Epidemiology of Lymphatic Filariasis
High incidence in tropical and subtropical countries; driven mainly by urban expansion.
Infective prevalence higher among adults than children; and higher in males due to economic activities.
Loa loa - African Eye Worm
Pathology: Subcutaneous filariasis (Loiasis)
Lives in subcutaneous tissue, often visible when migrating through conjunctiva.
Diagnosis & Treatment:
Often diagnosed through skin snips. Treatment options exist, though prevention strategies primarily focus on vector control measures.
Mansonella spp. - General Characteristics
Usually asymptomatic except sometimes can cause skin lesions, arthritis, and eosinophilia.
Diagnose primarily via blood samples or skin snips.
Onchocerca volvulus - River Blindness
Pathology: Causes onchocerciasis, a significant cause of blindness.
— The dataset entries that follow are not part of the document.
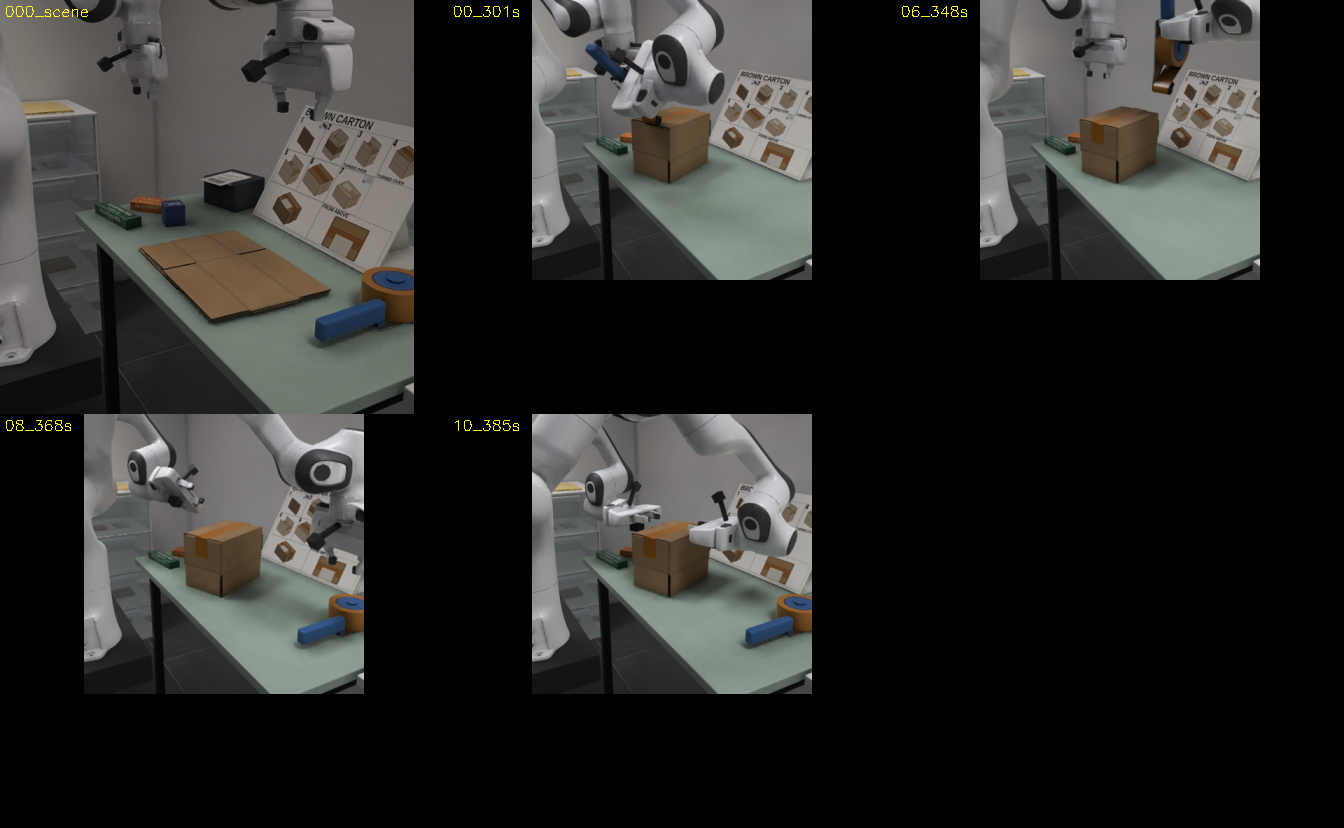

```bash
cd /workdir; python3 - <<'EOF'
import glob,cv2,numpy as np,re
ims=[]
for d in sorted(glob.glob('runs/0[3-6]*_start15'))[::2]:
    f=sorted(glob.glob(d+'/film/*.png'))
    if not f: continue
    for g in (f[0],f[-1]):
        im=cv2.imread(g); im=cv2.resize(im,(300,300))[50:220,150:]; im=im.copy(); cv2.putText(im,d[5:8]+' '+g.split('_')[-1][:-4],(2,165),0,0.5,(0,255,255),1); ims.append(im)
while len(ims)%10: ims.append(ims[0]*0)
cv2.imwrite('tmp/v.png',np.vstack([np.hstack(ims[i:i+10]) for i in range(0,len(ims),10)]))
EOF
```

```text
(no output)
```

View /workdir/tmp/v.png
Transmission: Vector is the blackfly (Simulium).
Treatment focuses on controlling symptoms and managing social impacts due to physical deformity from infections.
Treatment for Tissue Nematodes
Various drug regimens depending on the specific nematode, with a focus on managing symptoms of infection and controlling parasite populations.
References
Tables and figures referenced described life cycles, identifying differences in morphology, habitats, and physiological effects on various hosts.
Understanding these factors is critical for diagnosing and targeting interventions against these nematodes.